Recentemente, diversos meios de comunicação têm veiculado o "controle" exercido por empresas nacionais e multinacionais sobre a utilização da Internet por empregados. Programas não permitem acesso a certos sites (pornográficos, na maioria das vezes), bem como verificam o conteúdo dos arquivos que são baixados e os e-mails enviados e recebidos. O maior problema reside no artigo 5º da Constituição Federal que dispõe que todas as pessoas são iguais perante a lei, sem distinção de qualquer natureza, sendo-lhes garantido o direito à vida, à liberdade, à igualdade, à segurança e à propriedade nos termos legais, sendo que em seu inciso XII preconiza que é

é inviolável o sigilo da correspondência e das comunicações telegráficas, de dados e das comunicações telefônicas, salvo, no último caso, por ordem judicial, nas hipóteses e na forma que a lei estabelecer para fins de investigação criminal ou instrução processual penal.

Por isso, questiona-se se haveria violação do sigilo das comunicações de dados por parte das empresas ao verificarem o conteúdo do e-mail dado aos seus funcionários para o desempenho de suas funções, ou dos sites visitados, bem como os arquivos eventualmente baixados?

Acredita-se que não.

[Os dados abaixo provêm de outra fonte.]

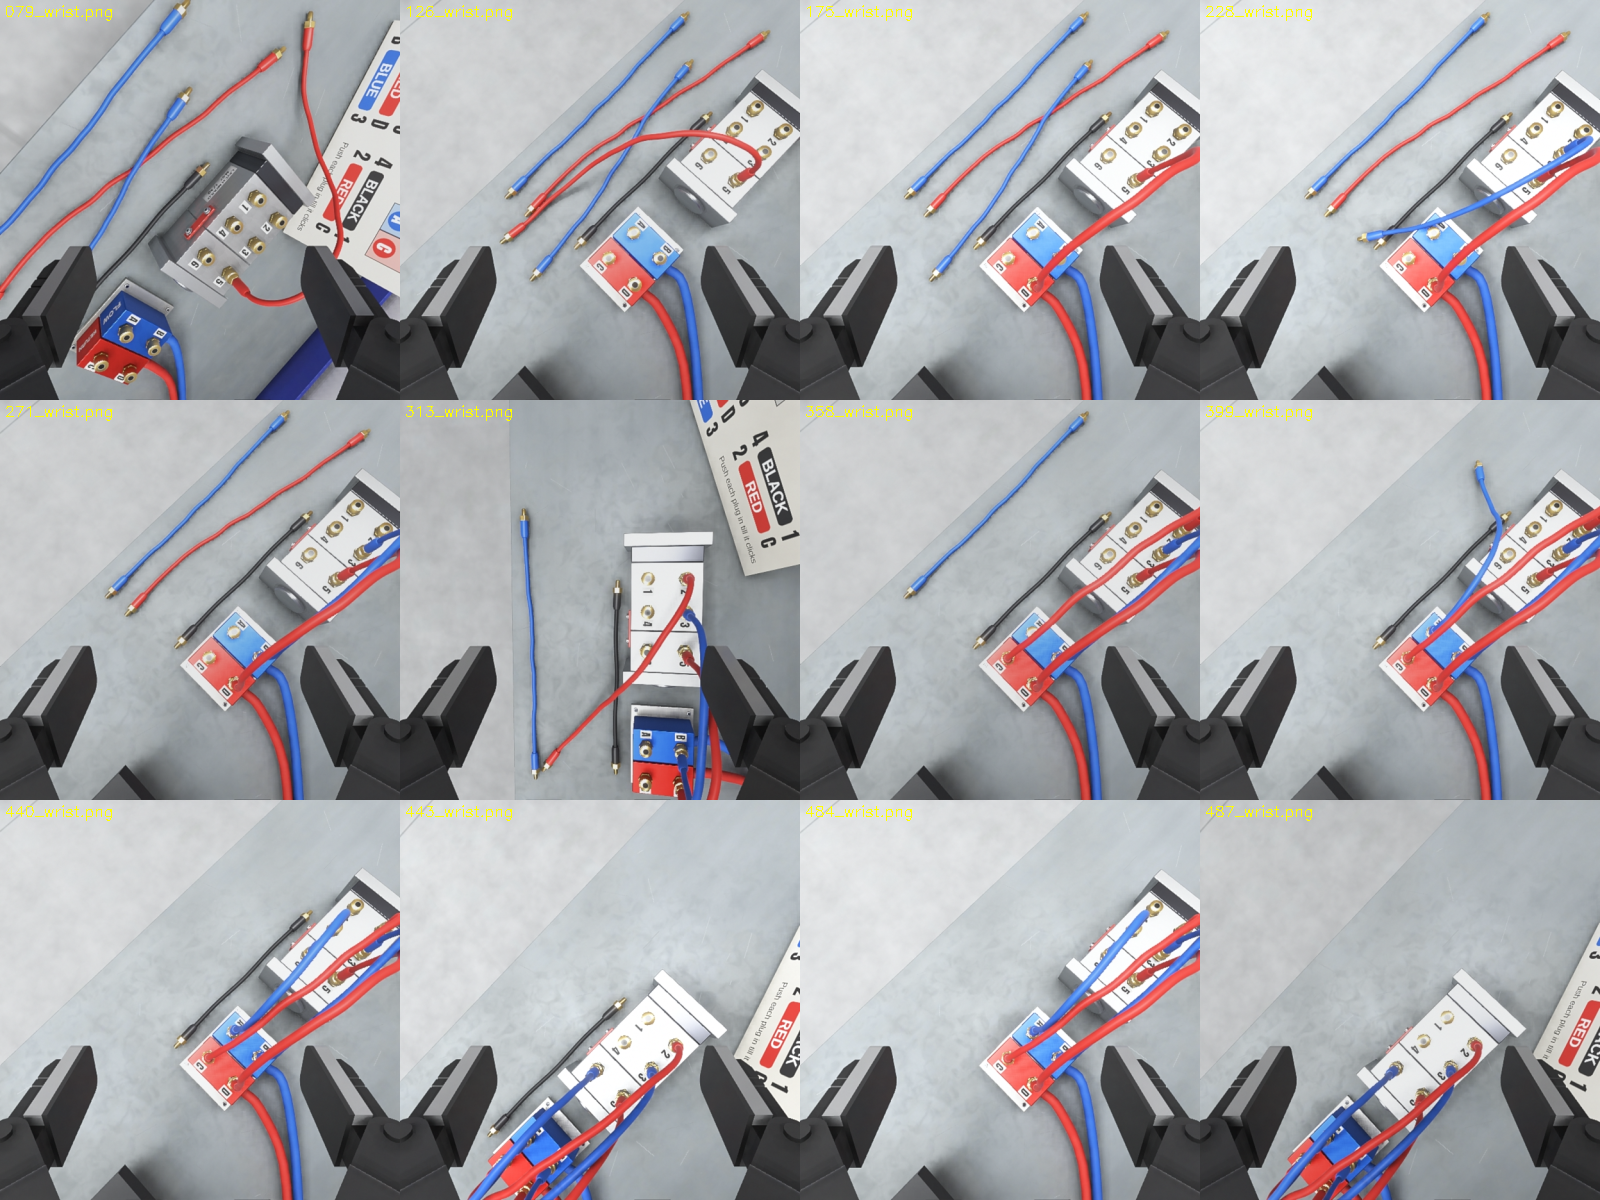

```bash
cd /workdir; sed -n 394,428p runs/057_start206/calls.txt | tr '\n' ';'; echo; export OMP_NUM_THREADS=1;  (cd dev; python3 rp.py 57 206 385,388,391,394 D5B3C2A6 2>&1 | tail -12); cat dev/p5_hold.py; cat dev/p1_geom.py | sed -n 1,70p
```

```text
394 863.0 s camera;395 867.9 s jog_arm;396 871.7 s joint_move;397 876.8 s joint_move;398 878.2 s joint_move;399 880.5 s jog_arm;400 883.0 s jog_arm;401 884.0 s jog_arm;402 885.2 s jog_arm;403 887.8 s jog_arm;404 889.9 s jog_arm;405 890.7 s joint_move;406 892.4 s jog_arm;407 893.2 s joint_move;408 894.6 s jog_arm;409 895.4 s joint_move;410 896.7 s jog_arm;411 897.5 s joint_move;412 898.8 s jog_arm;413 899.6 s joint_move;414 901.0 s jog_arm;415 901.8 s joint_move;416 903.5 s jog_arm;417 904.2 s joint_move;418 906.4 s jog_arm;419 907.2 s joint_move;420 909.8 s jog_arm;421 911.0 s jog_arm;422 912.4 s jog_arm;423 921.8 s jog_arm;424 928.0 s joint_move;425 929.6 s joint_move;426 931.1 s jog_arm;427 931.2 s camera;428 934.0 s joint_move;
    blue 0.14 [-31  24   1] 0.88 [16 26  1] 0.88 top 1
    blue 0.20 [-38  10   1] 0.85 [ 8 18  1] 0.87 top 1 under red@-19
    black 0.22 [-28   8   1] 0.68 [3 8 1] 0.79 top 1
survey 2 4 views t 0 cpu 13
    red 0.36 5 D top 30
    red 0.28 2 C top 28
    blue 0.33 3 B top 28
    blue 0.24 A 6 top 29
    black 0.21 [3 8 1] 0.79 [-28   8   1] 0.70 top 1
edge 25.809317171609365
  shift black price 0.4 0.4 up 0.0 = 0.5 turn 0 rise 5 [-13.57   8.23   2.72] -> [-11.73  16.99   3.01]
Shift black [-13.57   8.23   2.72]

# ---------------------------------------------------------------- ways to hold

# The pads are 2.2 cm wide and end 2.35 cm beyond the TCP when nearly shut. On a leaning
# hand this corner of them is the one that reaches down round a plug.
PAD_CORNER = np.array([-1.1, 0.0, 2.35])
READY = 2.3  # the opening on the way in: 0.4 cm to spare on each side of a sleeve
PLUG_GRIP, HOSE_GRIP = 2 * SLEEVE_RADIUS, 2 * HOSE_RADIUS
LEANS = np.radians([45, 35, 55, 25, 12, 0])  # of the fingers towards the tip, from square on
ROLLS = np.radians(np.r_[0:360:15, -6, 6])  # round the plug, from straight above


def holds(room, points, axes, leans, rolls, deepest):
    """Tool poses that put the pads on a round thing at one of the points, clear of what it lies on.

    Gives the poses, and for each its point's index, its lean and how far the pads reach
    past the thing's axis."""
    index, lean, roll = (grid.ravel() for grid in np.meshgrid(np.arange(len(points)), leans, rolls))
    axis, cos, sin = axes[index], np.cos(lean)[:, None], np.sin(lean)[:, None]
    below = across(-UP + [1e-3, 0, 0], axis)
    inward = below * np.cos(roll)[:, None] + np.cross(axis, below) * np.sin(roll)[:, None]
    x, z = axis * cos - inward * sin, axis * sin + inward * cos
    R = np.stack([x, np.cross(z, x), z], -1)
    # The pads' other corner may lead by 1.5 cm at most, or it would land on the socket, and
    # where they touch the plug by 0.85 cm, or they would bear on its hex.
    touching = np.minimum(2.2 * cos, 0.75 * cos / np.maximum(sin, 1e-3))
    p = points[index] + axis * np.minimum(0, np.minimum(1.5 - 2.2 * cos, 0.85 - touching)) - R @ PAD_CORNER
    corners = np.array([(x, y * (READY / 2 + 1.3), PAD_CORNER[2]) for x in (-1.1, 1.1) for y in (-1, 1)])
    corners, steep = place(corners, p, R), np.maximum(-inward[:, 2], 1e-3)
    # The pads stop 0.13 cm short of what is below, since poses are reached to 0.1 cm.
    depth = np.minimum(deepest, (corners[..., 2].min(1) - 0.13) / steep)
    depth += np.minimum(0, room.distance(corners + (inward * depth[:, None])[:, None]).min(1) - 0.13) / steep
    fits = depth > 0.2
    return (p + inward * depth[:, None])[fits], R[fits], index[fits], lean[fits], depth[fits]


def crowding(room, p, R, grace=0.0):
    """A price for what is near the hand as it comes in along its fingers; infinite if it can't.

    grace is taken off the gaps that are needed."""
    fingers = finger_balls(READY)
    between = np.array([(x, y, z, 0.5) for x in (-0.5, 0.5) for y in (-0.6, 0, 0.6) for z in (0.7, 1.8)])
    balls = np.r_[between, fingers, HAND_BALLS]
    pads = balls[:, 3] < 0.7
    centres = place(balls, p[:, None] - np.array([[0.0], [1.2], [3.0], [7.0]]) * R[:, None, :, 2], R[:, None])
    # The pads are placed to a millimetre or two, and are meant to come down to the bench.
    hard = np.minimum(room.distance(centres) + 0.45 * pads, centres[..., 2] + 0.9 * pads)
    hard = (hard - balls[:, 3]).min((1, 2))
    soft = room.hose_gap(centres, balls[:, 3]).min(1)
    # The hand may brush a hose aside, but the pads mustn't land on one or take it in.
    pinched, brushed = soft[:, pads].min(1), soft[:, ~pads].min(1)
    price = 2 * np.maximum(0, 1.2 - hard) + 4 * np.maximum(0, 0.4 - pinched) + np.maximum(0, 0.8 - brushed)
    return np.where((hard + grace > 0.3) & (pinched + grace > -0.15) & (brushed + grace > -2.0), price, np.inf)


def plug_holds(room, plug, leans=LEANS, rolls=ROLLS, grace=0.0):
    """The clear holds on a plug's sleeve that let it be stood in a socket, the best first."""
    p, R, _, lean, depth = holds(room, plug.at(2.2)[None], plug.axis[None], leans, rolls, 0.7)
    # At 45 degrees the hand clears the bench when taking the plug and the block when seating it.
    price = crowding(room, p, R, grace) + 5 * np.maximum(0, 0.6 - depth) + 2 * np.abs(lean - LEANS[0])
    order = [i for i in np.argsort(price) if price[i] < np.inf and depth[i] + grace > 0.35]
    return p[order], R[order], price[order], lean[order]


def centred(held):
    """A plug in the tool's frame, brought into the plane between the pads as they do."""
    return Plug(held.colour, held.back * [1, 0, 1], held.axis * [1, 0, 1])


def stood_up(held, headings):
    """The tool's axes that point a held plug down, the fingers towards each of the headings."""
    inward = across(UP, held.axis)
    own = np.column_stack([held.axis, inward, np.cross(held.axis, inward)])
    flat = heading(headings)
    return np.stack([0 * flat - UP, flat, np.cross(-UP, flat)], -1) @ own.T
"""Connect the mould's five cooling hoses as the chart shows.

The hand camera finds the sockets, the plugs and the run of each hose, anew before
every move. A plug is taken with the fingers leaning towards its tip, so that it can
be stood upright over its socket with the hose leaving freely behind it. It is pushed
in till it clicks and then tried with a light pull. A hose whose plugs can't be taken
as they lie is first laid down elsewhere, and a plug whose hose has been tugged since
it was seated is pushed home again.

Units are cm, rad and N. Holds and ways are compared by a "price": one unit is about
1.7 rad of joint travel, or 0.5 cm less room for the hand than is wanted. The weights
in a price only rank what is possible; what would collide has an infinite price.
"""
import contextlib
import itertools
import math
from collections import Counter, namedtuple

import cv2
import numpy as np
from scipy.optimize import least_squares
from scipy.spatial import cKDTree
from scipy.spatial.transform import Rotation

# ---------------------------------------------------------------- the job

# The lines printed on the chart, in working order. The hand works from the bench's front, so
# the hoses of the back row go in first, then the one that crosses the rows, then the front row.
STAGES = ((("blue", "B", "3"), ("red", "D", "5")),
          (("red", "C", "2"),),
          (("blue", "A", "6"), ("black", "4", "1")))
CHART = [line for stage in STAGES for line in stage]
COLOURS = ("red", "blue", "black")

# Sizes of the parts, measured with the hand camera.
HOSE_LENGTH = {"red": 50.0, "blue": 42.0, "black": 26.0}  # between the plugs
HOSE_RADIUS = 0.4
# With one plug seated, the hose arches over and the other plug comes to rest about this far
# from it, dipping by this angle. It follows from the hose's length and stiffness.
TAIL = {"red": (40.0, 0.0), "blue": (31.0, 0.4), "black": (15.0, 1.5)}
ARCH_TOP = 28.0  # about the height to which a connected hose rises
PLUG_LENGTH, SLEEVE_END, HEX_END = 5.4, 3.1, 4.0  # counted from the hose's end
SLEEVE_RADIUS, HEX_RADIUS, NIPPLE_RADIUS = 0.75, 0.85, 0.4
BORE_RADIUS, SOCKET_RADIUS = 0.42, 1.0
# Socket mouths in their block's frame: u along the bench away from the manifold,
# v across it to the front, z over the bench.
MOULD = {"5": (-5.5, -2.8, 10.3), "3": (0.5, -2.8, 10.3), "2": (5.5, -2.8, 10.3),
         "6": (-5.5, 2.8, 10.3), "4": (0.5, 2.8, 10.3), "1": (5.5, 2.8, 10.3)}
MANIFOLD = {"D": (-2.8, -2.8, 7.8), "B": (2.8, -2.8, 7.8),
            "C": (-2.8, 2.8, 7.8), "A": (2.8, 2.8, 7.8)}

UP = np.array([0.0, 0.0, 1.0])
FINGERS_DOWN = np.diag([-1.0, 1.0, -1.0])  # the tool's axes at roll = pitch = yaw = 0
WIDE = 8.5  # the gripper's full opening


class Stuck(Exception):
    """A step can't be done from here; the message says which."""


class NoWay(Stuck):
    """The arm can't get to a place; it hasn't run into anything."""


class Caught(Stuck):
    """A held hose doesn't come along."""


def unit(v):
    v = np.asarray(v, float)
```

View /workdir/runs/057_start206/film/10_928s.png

Ao fornecer aos empregados o acesso à internet, a empresa visa otimizar seus negócios, objetivando lucros. É um instrumento de trabalho colocado à disposição para a consecução dos fins para os quais a empresa foi criada, assim como o é o telefone, o fax e o seu veículo. Além do fator segurança, que é crítico na internet (vírus, ataques dos chamados hackers), há o poder diretivo do empregador, que permite, dentre outras coisas, elaborar normas e aplicar penalidades quando violada a ordem interna e os princípios estabelecidos pela empresa.

A empresa é a destinatária de qualquer mensagem enviada, posto que disponibilizou o meio de comunicação com a finalidade de otimizar seus negócios e incrementar seu lucro. O funcionário é um interposto que a representa, e como tal, está sujeito a direitos e obrigações de ordem legal e do poder diretivo do empregador. Se ficar claro que o acesso ao meio de comunicação tem por finalidade o uso em serviço e as suas limitações, como por exemplo, a transmissão de declarações sexualmente ofensivas, agressivas, difamatórias, visita a sites de pornografia, pedofilia, que tratem de discriminação de um modo geral, enfim, todo e qualquer assunto que não diga respeito ao negócio e à empresa, o empregado tem a obrigação de observar tais determinações e o empregador tem o direito de monitorar e interceptar tais dados, pois como dito acima, são dirigidos primordialmente à empresa em função de sua atividade.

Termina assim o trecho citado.